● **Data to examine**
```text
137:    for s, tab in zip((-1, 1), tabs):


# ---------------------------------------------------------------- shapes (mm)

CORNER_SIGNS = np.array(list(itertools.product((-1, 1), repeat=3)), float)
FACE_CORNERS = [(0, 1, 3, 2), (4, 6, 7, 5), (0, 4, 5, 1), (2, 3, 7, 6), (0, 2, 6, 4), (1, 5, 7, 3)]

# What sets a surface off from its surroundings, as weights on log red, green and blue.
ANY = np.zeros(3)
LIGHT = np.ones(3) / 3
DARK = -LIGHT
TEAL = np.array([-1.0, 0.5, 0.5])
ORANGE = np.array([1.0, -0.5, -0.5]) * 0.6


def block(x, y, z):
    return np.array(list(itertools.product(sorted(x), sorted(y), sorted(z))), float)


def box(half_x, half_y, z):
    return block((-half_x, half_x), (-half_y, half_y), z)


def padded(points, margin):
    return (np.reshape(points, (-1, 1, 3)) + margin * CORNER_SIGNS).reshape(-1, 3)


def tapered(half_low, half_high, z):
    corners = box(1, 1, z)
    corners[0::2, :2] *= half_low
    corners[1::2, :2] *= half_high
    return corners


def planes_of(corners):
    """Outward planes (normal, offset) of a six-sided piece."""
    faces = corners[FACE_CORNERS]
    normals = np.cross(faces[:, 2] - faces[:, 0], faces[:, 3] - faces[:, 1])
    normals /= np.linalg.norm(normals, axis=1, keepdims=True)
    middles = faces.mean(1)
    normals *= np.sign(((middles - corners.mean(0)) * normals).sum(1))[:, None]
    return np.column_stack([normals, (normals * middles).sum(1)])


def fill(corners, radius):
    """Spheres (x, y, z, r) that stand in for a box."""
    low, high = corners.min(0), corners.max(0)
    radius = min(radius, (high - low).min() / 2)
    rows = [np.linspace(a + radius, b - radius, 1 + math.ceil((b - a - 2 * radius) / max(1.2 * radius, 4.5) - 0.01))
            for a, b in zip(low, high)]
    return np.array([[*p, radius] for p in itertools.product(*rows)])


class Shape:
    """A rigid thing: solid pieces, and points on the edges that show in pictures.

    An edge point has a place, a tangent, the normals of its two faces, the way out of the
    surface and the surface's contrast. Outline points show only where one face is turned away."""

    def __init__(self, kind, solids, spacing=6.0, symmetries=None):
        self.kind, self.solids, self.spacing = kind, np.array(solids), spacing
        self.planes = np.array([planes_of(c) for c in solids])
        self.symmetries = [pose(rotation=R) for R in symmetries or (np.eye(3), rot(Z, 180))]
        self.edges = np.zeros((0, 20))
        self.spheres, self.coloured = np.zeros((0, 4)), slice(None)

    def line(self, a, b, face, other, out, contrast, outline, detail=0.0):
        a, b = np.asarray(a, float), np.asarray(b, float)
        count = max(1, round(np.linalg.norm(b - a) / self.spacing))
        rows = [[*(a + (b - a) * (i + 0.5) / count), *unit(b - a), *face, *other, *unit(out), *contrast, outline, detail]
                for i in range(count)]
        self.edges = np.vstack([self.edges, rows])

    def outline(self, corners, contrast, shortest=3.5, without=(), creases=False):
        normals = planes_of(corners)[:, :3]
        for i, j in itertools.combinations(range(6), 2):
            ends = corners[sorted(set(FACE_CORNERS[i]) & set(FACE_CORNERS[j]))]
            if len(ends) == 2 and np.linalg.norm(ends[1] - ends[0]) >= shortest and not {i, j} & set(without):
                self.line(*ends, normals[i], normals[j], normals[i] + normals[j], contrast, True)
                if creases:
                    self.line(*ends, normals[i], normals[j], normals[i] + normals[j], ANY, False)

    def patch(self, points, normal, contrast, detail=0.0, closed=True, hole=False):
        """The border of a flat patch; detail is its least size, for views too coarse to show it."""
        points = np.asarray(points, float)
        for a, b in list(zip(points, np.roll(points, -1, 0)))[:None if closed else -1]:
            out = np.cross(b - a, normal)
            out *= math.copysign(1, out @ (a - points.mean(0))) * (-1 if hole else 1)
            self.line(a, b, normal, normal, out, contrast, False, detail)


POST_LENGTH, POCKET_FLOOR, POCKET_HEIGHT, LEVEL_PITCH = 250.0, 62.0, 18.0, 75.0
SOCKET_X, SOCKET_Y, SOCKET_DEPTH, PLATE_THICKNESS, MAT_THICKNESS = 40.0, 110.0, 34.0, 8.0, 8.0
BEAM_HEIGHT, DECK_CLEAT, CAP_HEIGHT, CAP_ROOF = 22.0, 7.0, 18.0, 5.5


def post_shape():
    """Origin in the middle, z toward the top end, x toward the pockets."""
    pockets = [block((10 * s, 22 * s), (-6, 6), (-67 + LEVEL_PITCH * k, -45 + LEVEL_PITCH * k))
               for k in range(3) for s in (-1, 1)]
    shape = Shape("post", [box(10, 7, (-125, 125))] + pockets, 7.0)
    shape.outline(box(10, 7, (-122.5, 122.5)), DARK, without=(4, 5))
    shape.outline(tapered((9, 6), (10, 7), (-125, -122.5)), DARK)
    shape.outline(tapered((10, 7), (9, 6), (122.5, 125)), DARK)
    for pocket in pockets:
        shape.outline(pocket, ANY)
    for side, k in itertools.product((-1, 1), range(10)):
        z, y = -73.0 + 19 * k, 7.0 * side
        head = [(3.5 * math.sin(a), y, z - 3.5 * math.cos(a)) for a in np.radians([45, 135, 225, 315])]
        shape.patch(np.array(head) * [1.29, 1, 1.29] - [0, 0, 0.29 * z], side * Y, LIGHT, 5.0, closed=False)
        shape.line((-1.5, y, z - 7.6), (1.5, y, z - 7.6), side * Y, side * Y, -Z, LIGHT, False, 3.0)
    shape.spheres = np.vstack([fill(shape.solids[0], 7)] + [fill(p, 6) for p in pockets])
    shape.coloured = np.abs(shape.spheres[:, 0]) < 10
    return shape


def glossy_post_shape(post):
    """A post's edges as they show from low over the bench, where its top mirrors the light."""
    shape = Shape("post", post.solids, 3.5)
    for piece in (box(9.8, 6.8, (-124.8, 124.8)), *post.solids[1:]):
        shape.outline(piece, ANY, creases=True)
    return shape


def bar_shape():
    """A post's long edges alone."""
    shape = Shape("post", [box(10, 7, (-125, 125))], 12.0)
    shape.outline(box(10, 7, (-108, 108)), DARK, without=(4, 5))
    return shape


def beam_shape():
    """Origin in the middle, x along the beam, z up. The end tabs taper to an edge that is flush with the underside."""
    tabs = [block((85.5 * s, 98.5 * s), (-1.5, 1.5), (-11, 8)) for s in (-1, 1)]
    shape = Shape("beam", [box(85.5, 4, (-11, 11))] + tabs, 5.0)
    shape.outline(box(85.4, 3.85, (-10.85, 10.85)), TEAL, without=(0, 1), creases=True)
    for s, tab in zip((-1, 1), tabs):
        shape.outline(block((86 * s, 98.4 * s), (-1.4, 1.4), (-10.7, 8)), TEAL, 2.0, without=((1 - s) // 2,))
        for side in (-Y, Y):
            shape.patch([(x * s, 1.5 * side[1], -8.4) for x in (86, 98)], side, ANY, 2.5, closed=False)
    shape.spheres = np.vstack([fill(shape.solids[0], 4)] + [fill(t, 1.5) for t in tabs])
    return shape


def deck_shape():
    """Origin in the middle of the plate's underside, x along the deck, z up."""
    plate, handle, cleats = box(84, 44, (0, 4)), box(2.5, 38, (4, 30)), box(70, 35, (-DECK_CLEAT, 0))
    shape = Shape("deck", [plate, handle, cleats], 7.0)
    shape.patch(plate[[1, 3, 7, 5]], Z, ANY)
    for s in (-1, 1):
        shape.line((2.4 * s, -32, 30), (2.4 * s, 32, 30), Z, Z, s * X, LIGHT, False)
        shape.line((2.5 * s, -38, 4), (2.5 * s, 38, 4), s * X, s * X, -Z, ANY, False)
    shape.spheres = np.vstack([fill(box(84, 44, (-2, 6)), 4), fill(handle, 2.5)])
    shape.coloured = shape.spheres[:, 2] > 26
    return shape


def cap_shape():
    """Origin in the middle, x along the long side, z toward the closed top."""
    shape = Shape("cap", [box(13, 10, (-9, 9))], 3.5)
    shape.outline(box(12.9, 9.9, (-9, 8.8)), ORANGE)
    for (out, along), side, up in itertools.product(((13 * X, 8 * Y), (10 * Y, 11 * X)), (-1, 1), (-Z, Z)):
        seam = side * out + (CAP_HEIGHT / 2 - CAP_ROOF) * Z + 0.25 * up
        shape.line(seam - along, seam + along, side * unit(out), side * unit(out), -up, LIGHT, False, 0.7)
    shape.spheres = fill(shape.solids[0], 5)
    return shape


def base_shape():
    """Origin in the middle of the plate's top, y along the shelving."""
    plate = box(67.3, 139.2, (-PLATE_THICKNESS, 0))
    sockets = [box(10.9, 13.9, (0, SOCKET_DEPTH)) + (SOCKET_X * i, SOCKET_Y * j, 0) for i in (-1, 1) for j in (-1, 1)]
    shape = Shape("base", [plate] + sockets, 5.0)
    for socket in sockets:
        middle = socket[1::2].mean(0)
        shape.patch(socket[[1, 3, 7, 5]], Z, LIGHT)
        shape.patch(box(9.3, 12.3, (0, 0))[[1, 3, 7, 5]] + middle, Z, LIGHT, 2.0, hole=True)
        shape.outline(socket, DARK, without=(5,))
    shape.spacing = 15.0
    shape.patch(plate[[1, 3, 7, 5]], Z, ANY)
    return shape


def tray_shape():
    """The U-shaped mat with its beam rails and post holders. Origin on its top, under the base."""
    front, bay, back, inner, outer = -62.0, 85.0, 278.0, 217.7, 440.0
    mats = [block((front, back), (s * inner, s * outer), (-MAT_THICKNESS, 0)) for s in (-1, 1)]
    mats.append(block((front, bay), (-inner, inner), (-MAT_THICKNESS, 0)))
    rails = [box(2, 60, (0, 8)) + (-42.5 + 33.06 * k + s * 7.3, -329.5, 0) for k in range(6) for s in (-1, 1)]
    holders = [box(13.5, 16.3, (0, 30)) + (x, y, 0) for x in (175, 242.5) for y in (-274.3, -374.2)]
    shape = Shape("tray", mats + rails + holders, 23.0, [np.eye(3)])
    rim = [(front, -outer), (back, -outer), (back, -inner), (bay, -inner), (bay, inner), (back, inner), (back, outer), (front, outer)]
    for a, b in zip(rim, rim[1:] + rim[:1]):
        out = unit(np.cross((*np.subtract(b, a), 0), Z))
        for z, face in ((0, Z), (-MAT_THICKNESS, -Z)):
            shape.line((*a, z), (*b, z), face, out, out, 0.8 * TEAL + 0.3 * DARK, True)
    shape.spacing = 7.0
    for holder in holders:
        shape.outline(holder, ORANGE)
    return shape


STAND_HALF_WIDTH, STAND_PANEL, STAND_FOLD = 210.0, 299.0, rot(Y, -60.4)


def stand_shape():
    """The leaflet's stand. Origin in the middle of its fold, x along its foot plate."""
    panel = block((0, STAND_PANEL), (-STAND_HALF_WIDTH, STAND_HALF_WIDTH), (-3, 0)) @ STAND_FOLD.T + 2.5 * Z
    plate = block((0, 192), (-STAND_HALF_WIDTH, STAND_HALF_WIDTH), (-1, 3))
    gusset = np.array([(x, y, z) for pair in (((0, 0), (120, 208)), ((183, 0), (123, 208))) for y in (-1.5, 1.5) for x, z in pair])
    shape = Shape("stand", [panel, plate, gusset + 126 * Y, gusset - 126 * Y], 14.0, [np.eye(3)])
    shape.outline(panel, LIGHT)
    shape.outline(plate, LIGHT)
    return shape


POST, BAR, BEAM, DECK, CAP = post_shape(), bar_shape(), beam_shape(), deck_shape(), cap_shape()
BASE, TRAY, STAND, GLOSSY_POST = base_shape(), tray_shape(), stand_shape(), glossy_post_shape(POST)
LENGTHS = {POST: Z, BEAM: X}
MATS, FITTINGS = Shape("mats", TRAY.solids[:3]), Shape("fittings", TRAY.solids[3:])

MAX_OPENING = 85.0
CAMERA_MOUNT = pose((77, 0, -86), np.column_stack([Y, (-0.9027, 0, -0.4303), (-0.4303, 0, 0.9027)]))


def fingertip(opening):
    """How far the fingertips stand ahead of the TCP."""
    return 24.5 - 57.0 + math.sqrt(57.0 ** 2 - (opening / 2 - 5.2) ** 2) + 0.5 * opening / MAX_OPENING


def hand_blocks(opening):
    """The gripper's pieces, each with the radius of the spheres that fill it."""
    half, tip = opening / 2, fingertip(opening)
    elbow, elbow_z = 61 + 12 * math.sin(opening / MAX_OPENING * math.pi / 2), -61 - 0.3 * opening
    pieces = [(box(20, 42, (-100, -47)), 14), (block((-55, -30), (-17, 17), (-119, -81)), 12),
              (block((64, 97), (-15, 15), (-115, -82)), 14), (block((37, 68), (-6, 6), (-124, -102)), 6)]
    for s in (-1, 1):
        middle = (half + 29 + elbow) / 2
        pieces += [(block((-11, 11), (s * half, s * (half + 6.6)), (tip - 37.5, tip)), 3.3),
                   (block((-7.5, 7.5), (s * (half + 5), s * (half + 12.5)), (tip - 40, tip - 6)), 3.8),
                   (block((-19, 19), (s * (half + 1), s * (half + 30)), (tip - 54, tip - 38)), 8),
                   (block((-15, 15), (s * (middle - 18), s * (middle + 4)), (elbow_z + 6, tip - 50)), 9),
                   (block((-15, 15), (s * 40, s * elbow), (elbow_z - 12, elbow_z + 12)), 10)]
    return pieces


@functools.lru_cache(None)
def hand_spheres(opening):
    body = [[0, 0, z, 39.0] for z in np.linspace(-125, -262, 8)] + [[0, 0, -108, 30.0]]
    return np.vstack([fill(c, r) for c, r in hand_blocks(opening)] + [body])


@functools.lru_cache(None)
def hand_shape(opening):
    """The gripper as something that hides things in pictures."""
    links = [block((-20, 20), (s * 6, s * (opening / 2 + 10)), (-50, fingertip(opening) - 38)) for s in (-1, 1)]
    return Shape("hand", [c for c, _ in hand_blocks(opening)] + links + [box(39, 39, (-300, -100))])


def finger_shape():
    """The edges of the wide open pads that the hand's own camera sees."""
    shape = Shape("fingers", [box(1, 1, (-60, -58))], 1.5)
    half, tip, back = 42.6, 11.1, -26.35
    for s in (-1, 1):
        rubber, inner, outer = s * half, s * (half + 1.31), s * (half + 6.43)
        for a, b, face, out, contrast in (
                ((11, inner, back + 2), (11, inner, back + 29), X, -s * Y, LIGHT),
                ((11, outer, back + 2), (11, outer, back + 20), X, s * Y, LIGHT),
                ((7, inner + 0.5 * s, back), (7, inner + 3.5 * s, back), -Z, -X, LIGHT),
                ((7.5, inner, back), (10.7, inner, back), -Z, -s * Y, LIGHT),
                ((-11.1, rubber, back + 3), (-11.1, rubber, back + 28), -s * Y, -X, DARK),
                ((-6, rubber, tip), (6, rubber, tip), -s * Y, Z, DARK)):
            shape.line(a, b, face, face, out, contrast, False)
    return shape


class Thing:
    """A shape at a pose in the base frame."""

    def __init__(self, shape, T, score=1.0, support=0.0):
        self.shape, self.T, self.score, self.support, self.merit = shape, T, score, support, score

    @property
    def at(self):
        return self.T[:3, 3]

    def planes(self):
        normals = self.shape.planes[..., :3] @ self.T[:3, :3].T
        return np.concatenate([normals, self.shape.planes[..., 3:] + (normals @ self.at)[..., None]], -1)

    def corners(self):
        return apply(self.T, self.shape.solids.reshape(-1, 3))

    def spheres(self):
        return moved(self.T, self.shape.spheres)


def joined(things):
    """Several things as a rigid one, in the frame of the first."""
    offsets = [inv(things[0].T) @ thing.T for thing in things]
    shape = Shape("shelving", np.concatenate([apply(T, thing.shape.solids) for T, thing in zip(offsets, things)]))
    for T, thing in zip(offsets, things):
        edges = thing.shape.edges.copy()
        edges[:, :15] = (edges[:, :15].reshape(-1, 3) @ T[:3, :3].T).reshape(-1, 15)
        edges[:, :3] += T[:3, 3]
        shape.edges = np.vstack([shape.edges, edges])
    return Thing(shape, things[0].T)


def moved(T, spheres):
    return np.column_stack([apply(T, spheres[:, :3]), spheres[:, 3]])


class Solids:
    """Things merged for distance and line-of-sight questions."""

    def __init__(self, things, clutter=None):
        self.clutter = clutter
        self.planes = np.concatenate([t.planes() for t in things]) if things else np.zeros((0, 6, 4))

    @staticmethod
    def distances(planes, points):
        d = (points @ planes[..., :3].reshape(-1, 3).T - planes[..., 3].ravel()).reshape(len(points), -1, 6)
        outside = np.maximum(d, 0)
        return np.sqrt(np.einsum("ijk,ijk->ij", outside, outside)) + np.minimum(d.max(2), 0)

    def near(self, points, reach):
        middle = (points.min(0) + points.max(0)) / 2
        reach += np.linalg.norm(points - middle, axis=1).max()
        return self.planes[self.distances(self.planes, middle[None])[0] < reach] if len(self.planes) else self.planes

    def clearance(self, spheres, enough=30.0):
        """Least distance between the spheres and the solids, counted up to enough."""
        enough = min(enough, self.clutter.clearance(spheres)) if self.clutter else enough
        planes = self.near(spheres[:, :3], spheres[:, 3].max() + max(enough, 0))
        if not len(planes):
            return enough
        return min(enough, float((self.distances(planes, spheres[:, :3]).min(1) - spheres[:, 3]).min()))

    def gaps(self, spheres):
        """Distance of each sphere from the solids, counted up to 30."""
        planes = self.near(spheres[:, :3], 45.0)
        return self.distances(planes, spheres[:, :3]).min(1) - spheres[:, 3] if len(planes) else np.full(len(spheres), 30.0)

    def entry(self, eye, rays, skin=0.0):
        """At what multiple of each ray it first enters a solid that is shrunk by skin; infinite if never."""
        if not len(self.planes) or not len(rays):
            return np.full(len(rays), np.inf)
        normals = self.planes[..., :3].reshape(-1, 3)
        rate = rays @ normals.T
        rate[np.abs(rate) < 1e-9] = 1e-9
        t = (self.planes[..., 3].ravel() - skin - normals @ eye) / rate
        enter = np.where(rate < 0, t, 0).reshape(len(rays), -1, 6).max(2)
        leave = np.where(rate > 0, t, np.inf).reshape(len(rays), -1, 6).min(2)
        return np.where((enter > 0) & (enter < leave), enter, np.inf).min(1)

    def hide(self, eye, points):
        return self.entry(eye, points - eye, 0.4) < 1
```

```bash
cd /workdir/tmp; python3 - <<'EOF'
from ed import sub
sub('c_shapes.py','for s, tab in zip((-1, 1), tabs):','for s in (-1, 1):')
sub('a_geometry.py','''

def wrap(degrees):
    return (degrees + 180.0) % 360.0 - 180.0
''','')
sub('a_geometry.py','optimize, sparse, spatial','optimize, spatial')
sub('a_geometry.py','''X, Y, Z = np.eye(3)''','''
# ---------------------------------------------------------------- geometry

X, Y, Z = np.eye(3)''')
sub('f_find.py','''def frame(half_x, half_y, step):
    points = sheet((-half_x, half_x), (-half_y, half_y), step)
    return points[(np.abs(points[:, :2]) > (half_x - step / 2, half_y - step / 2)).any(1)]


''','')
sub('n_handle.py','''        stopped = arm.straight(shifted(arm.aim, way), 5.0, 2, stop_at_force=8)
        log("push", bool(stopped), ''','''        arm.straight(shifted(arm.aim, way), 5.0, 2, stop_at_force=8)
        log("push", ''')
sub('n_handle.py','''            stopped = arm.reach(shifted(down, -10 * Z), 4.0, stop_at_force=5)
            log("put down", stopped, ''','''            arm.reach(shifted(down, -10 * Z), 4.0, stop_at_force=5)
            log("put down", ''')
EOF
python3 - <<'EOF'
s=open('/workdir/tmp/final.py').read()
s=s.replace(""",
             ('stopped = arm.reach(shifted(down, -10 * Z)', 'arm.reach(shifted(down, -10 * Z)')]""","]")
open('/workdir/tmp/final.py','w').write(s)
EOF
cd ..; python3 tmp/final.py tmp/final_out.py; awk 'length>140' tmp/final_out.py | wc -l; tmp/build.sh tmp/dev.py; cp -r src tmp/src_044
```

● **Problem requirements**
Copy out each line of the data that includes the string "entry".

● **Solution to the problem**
    def entry(self, eye, rays, skin=0.0):
        return self.entry(eye, points - eye, 0.4) < 1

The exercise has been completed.